April 1945

April 1, 1945 (Sunday)

April 2, 1945 (Monday)

April 3, 1945 (Tuesday)

April 4, 1945 (Wednesday)

April 5, 1945 (Thursday)

April 6, 1945 (Friday)

April 7, 1945 (Saturday)

  • Operation Ten-Go: The Japanese battleship Yamato and nine other warships launched a suicide attack on Allied forces engaged in the Battle of Okinawa. Yamato was bombed, torpedoed and sunk by U.S. Navy aircraft south of Kyushu with the loss of 2,055 of 2,332 crew. Five other Japanese warships were sunk by American aircraft as well.
  • The Allies began Operation Amherst, a Free French and British Special Air Service attack with the goal of capturing Dutch canals, bridges and airfields intact.
  • Germany sent out 120 student pilots to face 1,000 American bomber planes in a suicide operation with the objective of ramming their planes into the U.S. aircraft and then parachuting to safety. Only a few of the pilots managed to hit the bombers and three-quarters of the Luftwaffe pilots were shot down. The Sonderkommando Elbe groups first and last mission.[6]
  • Kantarō Suzuki replaced Kuniaki Koiso as Prime Minister of Japan.
  • German submarine U-1195 was depth charged and sunk southeast of the Isle of Wight by British destroyer Watchman.
  • Born: Werner Schroeter, film director, in Georgenthal, Germany (d. 2010)
  • Died: Elizabeth Bibesco, 48, English writer and socialite (pneumonia); Seiichi Itō, 54, Japanese admiral (killed in the sinking of the Yamato)

April 8, 1945 (Sunday)

April 9, 1945 (Monday)

April 10, 1945 (Tuesday)

April 11, 1945 (Wednesday)

  • Operation Opossum ended successfully with the rescue of the Sultan of Ternate and his family.
  • Allied commando unit Z Special Unit launched Operation Copper with the objective of capturing a Japanese officer for interrogation and discovering the location of two naval guns of Muschu Island, New Guinea. Eight commandos were landed but only one survived.
  • Chile declared war on Japan.[11]
  • Born: Christian Quadflieg, television actor and director, in Växjö, Sweden
  • Died: Alfred Meyer, German Nazi official (suicide)

April 12, 1945 (Thursday)

April 13, 1945 (Friday)

April 14, 1945 (Saturday)

April 15, 1945 (Sunday)

April 16, 1945 (Monday)

  • The Battle of Berlin began, opening with the Battle of the Oder–Neisse and the Battle of the Seelow Heights.
  • The Battle of the Seelow Heights began on the Eastern Front.
  • Canadian forces took Harlingen and occupied Leeuwarden and Groningen in the Netherlands.
  • The German transport ship Goya was sunk in the Baltic Sea by Soviet submarine L-3 with the loss of over 6,000 lives.
  • German submarines U-78, U-880 and U-1274 were lost to enemy action.
  • Oflag IV-C, a prisoner-of-war camp in Colditz Castle, was captured by soldiers of the U.S. 1st Army.
  • Death marches from Flossenbürg concentration camp began.
  • Harry S. Truman addressed Congress for the first time as president, in a speech broadcast over the major networks. "With great humility I call upon all Americans to help me keep our nation united in defense of those ideals which have been so eloquently proclaimed by Franklin Roosevelt," Truman said. "I want in turn to assure my fellow Americans and all of those who love peace and liberty throughout the world that I will support and defend those ideals with all my strength and all my heart.
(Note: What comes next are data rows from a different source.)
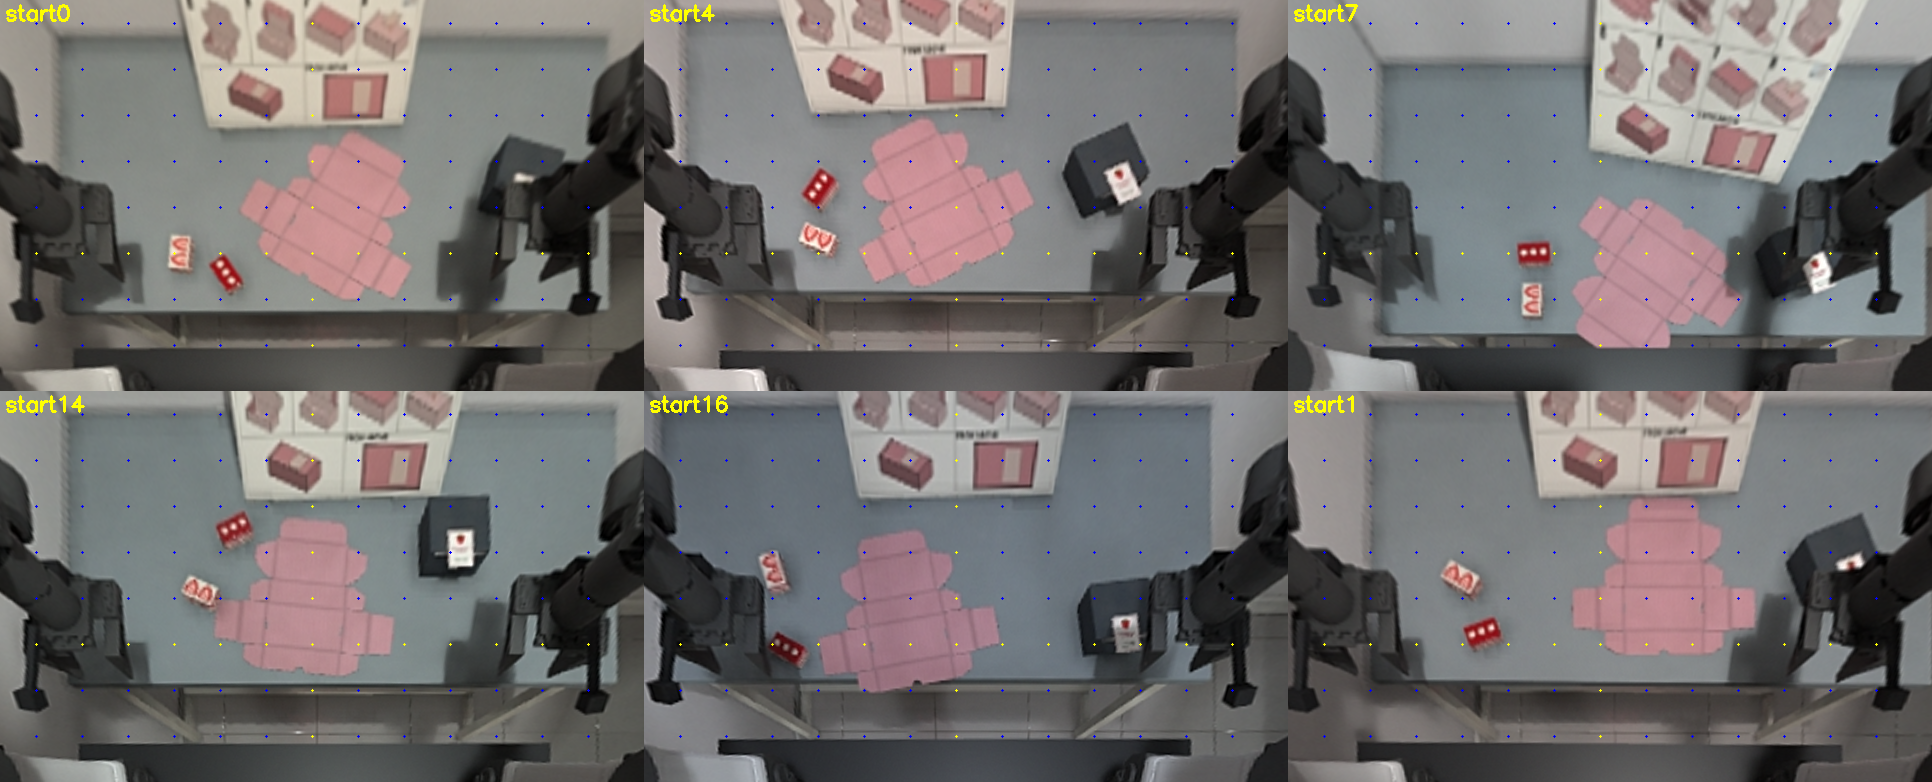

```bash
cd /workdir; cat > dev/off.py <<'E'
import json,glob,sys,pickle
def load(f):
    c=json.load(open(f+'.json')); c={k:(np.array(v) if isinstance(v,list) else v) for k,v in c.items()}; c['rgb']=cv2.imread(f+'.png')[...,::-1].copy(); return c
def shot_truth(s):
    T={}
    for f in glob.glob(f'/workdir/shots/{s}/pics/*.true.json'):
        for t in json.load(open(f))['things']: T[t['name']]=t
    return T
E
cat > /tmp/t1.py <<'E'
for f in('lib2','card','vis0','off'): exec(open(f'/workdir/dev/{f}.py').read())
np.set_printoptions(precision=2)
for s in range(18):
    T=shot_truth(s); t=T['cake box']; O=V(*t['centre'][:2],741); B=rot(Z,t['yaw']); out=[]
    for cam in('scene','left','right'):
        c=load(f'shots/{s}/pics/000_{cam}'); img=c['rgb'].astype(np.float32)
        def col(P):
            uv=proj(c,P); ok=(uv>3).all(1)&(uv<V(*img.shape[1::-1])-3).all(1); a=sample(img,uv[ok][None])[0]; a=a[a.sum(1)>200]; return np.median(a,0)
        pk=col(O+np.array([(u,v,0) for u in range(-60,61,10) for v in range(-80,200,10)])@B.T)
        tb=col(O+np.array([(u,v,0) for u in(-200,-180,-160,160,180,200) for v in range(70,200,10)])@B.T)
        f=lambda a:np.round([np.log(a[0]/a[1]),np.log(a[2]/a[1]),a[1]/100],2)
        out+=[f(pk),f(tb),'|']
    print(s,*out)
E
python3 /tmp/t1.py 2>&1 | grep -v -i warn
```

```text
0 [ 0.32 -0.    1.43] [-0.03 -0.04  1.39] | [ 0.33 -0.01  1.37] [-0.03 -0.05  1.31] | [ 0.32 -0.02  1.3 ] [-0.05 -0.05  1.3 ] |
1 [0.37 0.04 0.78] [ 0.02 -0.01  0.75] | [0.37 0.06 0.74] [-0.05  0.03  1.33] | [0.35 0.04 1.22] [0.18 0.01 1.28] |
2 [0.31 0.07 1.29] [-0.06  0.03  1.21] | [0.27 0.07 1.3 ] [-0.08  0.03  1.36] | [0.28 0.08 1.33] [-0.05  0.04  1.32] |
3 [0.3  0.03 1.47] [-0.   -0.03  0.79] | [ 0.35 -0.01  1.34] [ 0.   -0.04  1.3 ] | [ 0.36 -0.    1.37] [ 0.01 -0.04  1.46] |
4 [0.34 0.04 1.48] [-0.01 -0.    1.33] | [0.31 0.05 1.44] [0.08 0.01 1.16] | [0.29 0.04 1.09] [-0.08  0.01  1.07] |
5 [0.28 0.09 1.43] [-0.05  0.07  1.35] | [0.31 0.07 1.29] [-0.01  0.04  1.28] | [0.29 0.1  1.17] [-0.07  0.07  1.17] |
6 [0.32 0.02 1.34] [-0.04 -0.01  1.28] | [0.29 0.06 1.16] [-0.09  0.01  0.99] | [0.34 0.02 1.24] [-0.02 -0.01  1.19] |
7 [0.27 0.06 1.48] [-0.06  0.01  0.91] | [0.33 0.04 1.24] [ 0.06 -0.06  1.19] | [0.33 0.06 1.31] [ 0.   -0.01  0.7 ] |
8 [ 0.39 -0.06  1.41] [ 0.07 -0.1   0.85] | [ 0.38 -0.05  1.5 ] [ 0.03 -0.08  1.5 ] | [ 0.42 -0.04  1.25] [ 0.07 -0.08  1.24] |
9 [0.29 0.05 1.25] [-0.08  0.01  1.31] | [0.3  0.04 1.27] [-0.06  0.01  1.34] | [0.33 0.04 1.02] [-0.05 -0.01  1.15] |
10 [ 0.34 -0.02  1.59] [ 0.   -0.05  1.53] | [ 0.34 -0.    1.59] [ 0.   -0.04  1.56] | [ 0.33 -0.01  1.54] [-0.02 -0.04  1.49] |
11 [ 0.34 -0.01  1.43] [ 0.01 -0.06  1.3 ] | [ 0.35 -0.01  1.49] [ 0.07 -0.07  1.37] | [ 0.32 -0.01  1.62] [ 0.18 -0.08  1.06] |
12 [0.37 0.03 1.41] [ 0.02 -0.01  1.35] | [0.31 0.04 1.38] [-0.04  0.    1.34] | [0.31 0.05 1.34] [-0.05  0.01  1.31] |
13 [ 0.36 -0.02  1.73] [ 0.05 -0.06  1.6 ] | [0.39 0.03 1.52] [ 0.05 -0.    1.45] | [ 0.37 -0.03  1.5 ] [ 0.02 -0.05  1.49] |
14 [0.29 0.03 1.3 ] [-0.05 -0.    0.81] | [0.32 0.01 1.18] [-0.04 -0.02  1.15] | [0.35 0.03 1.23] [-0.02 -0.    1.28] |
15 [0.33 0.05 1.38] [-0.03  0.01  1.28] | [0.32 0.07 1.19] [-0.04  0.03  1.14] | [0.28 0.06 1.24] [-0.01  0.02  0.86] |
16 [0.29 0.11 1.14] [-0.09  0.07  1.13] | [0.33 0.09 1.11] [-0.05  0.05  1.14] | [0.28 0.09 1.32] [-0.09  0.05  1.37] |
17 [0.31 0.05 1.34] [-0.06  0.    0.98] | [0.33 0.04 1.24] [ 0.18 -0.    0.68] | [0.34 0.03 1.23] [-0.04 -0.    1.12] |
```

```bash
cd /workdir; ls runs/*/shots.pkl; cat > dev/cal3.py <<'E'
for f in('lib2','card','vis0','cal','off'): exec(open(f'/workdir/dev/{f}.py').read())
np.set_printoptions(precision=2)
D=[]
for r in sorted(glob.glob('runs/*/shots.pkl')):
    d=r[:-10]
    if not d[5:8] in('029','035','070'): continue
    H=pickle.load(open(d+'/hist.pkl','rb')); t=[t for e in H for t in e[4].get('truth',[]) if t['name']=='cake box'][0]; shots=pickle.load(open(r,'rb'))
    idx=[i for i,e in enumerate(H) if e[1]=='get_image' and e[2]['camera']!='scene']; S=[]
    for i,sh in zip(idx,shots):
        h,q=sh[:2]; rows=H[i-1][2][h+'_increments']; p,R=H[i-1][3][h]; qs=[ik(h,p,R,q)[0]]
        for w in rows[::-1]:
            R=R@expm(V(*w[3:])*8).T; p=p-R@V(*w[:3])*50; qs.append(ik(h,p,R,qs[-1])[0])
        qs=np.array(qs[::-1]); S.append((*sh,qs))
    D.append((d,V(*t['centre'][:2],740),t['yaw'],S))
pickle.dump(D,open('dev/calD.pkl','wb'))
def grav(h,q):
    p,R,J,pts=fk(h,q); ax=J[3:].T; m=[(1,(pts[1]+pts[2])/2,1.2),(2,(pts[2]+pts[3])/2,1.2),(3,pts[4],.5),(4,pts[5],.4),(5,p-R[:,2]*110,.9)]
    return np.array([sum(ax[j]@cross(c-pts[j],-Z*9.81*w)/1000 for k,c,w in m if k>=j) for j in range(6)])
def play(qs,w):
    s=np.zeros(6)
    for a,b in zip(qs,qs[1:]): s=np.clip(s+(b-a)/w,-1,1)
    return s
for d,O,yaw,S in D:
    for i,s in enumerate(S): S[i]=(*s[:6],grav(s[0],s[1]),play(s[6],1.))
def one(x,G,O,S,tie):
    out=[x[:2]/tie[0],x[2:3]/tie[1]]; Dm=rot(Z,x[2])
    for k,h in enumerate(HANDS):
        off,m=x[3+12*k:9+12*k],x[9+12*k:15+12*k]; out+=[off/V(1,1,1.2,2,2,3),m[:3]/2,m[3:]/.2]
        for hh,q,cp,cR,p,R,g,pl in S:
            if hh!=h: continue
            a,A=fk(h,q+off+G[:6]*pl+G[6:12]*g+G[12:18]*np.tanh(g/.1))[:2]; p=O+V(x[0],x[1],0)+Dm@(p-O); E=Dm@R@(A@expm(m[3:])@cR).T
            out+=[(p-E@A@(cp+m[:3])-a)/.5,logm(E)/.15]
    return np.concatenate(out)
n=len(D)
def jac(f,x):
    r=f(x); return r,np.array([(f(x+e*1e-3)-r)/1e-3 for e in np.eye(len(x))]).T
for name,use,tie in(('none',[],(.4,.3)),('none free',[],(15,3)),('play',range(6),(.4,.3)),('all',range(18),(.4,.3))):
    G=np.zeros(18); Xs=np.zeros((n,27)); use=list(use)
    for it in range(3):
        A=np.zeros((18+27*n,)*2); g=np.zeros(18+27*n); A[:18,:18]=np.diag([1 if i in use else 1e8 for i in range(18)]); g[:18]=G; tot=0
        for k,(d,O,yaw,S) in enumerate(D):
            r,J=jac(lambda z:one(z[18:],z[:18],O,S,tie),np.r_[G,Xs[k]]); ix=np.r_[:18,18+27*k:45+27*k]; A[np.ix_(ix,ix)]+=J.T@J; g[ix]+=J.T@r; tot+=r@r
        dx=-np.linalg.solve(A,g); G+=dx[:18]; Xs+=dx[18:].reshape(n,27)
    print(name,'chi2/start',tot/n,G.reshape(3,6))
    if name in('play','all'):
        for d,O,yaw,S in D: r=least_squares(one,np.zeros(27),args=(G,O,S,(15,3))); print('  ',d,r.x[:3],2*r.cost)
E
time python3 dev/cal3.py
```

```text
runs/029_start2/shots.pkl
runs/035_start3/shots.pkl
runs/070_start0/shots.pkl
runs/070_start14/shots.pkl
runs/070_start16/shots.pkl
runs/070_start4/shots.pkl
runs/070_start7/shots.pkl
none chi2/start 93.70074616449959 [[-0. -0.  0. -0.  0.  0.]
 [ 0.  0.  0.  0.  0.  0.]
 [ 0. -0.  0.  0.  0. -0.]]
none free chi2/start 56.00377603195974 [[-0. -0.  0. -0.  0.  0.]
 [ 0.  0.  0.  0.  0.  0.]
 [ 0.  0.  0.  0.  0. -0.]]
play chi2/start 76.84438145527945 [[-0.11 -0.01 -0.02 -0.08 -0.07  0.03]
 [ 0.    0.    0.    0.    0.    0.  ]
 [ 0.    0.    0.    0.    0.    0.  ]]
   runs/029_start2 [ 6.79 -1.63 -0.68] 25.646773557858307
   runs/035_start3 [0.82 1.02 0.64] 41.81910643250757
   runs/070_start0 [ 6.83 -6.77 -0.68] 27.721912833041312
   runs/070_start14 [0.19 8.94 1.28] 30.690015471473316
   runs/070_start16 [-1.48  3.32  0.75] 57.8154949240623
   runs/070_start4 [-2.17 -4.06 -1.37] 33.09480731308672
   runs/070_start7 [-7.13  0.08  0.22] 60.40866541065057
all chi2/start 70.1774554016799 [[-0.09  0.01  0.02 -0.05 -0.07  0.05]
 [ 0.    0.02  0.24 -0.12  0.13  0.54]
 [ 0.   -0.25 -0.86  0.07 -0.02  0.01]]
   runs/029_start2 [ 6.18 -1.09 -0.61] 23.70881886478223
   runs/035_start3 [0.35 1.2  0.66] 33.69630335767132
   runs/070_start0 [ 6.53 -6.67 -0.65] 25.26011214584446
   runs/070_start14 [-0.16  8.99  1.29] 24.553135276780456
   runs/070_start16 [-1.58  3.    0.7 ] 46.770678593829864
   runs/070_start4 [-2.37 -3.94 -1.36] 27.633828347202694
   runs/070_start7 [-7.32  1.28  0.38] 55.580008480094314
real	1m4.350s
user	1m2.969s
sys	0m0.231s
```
That is my duty and I shall not shirk it. So that there can be no possible misunderstanding, both Germany and Japan can be certain, beyond any shadow of a doubt, that America will continue the fight for freedom until no vestige of resistance remains!"[19]
  • American destroyer USS Pringle was sunk by a kamikaze attack off Okinawa.
  • Died: Ernst Bergmann, 53, German philosopher and proponent of Nazism (suicide)

April 17, 1945 (Tuesday)

April 18, 1945 (Wednesday)

  • The First Canadian Army captured the eastern end of the IJsselmeer causeway, trapping German forces in the western Netherlands.[22]
  • SS guards began loading 5,000 concentration camp prisoners aboard the immobilized ocean liner Cap Arcona.[22]
  • Waffen-SS General Karl Wolff met with Adolf Hitler and disclosed his negotiations with the Allies. Hitler told him to get better terms.[23]
  • Benito Mussolini went to Milan to establish his government there. His mistress Clara Petacci came along.[23]
  • Died: Arthur Andrew Cipriani, 70, Trinidad and Tobago labour leader and politician; Hans Källner, 46, German general (killed in action in Olomouc, present-day Czech Republic); Joseph F. Merrell, 18, U.S. Army soldier and posthumous recipient of the Medal of Honor (killed in action in Germany); Ernie Pyle, 44, American journalist (killed in action on Iejima); Edward G. Wilkin, 27, U.S. Army soldier and recipient of the Medal of Honor (killed in action in Germany); William, Prince of Albania, 69

April 19, 1945 (Thursday)

April 20, 1945 (Friday)

  • Soviet artillery began shelling Berlin at 11 a.m. on Hitler's 56th birthday.[1] Preparations were made to evacuate Hitler and his staff to Obersalzberg to make a final stand in the Bavarian mountains, but Hitler refused to leave his bunker. Hermann Göring and Heinrich Himmler departed the bunker for the last time.[26]
  • The Seventh United States Army captured Nuremberg and pushed south.[26]
  • Operation Herring begins, with American aircraft dropping Italian paratroopers over Northern Italy.
  • Mussolini gave the last interview of his life to one of his few remaining loyal followers, the fascist newspaper director Gian Gaetano Cabella. Mussolini declared that "Italy will rise again ... For me, however, it is over."[27]
  • The comedy-fantasy film The Horn Blows at Midnight starring Jack Benny was released.
  • Born: Gregory Olsen, entrepreneur, engineer and scientist, in Brooklyn, New York
  • Died: Karl Holz, 49, German Nazi official (found dead in a barricaded police building in Nuremberg; unknown whether suicide or injury sustained in firefight); Herbert Lange, 35, German SS officer and commandant of Chełmno extermination camp (killed in action during the Battle of Berlin)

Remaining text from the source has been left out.